Semarang – Dalam beberapa pekan terakhir ini kita disuguhi pertunjukan demonstrasi dan kekerasan yang terjadi di sejumlah daerah di Indonesia. Aksi massa yang dilatarbelakangi oleh pengesahan UU Cipta Kerja ini bahkan ditunggai oleh oknum-oknum yang tidak bertanggung jawab yang akhirnya memicu pecahnya aksi kekerasan. Bentrok para demonstran dengan aparat keamanan pun tak terhindarkan, bahkan sejumlah fasilitas umum menjadi sasaran amuk massa.
Budayawan Ngatawi Al Zastrouw menilai demonstrasi yang seharusnya menjadi media penyampai aspirasi justru memproduksi ketakutan dan kecemasan masyarakat. Menurutnya, saluran aspirasi harus memperhitungkan subtansi tujuan dan efektifitas cara mencapai tujuan. Karena jika tidak, penyaluran aspirasi ini malah bisa dimanfaatkan kelompok tertentu dengan narasi-narasi yang meradikalisasi menuju anarkisme untuk membuat suasana menjadi chaos dan konflik.
“Penting bagi masyarakat membangun aliansi anti narasi radikal dan anti tindakan anarkisme. Masyarakat harus terus memperkuat diri dengan cara menggali, mengeksplorasi suatu nilai-nilai luhur yang sudah ditanamkan oleh para leluhur bangsa ini dahulu,” kata Ngatawi di Semarang, Sabtu (17/10/2020).
Menurutnya, pada dasarnya watak dari konstruksi budaya tradisi Nusantara itu adalah tradisi integratif dan harmoni. Hal inilah yang membuat bangsa Indonesia bisa bertahan sampai sekarang ini.
“Nah dari harmoni dan integrasi inilah yang sebetulnya bisa menyebabkan resiliensi, daya lenting, daya suspensif dari masyarakat kita agar terhindar dari narasi-narasi radikal,” ujarnya.
Selain itu, lanjut Ngatawi, masyarakat juga harus ikut berperan aktif membuat kontra narasi terhadap narasi-narasi radikalisme ataupun narasi intoleransi.

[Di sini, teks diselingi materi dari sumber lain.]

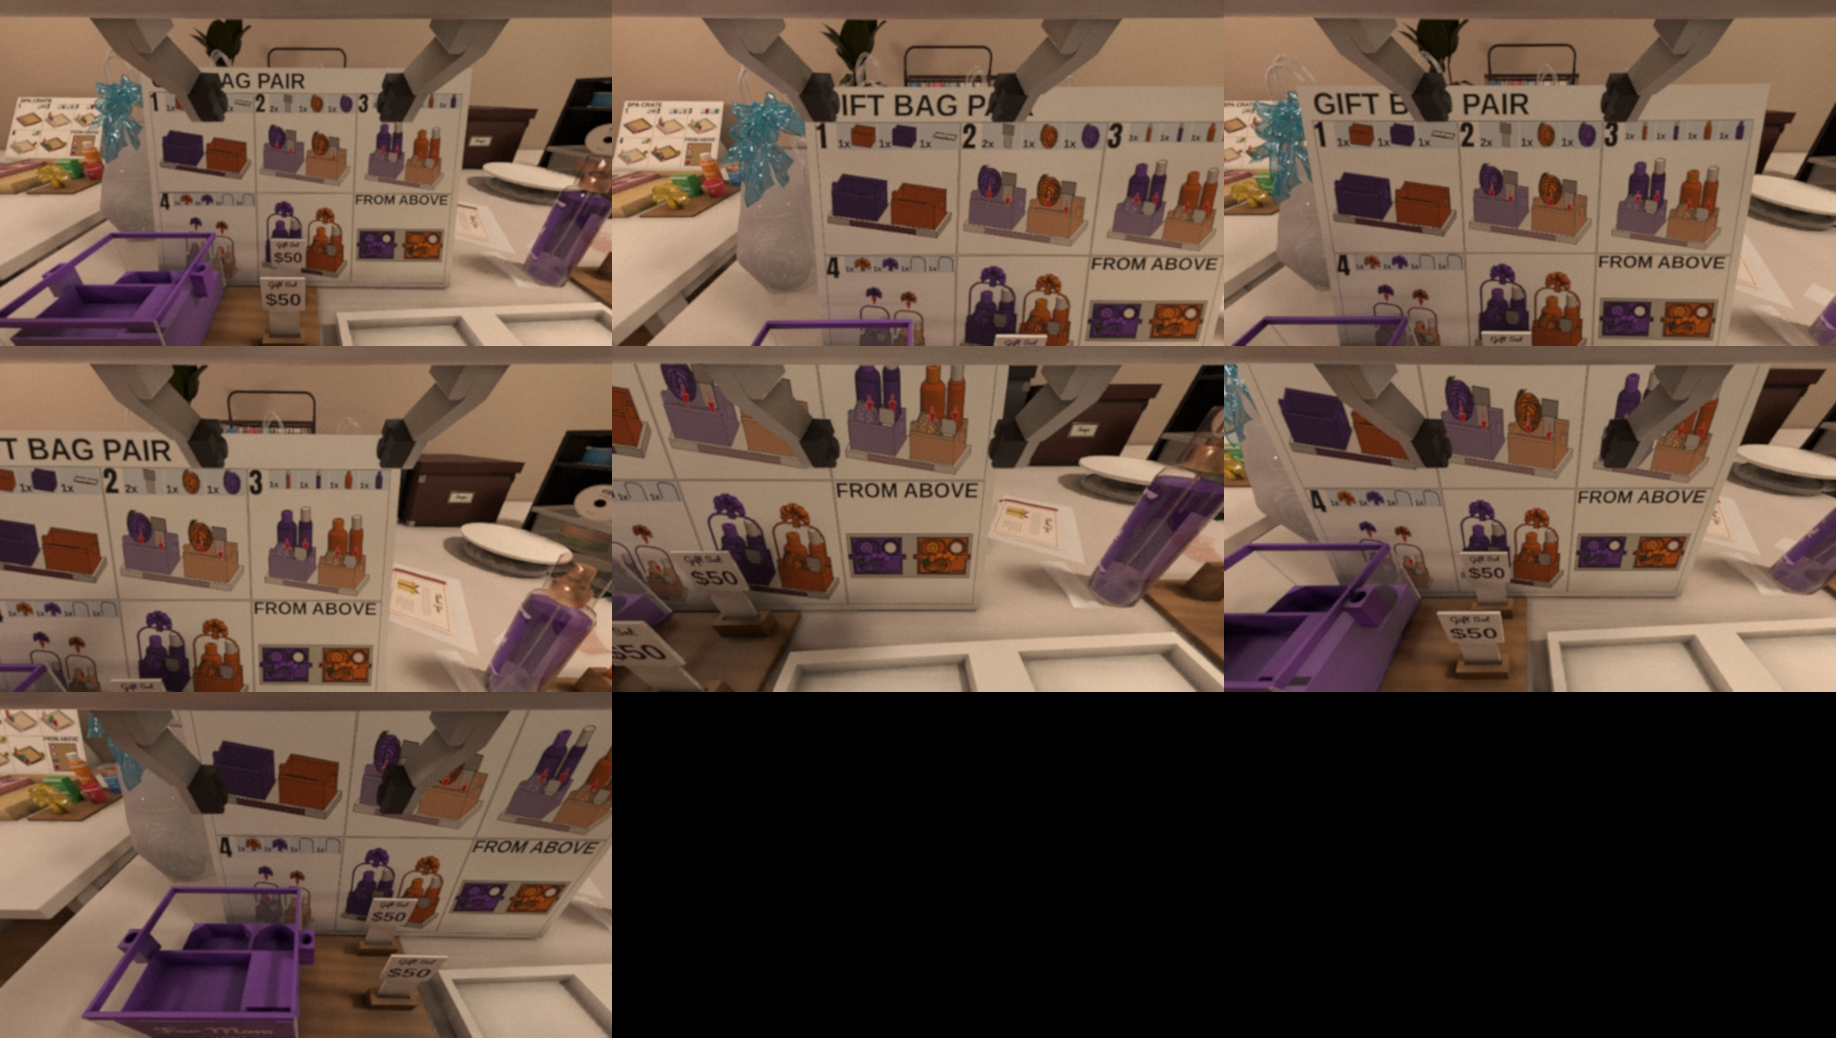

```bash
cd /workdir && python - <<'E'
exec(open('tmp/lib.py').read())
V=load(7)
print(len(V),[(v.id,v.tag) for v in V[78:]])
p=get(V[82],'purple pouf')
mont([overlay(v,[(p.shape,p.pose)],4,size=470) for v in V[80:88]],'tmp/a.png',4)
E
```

Untuk itu masyarakat harus memperkuat khazanah dan contoh-contohnya, baik perspektif yang hidup dalam tradisi, maupun dalam sistem nilai yang berkembang di masyarakat.
“Yang mana hal itu nantinya untuk kita aktualisasikan sebagai recources atau sumber untuk kita ramu, kita bangun dan kita konstruksi. Sehingga nantinya akan dapat menjadi narasi narasi yang bisa mengcounter terhadap gerakan radikalisme dan terorisme itu,” ujar dosen pasca sarjana Universitas Nahdatul Ulama Indonesia (Unusia) Jakarta ini
Selama ini, ia menilai penyebab suburnya narasi radikal dan tindakan anarkis ini dikarenakan kelompok-kelompok yang suka menyebarkan narasi radikal dan tindakan anarkis ini sudah menguasai ruang media.
“Ini dikarenalan ruang media itu tidak ada yang bisa mengontrol, sehingga mereka ini sangat produktif dalam memproduksi narasi radikal tersebut. Akhirnya seolah-olah menjadi subur. Karena hampir setiap hari dia (kelompok radikal) mengisi ruang itu,” ungkapnya.
Ia mencontohkan apa yang menjadi pemikiran-pemikiran posiitif para ulama seperti KH Ahmad Mustofa Bisri (Gus Mus), KH. Bahauddin Nursalim Gus Baha’ ataupun Habib Syech Abdul Qodir Assegaf dan ulama moderat lainnya. Tetapi sayangnya pemikiran positif itu tidak di mainstreaming-kan melalui media sosial, sehingga seolah-olah menjadi tidak subur.
“Maka dari itu kita harus mengimbangi gerak mereka dengan mengupload atau memposting dan mempublikasikan dari narasi-narasi positif ini ke publik atau ranah public melalui media social dan media lainnya. Karena selama ini saya lihat masih kurang dipublikasikan. Padahal orang-orang yang memiliki pemikiran positif itu sejatinya lebih banyak dibanding orang-orang dari kelompok-kelompok itu,” kata mantan Ketua Lembaga Seni Budaya Muslim Indonesia (Lesbumi) PBNU ini.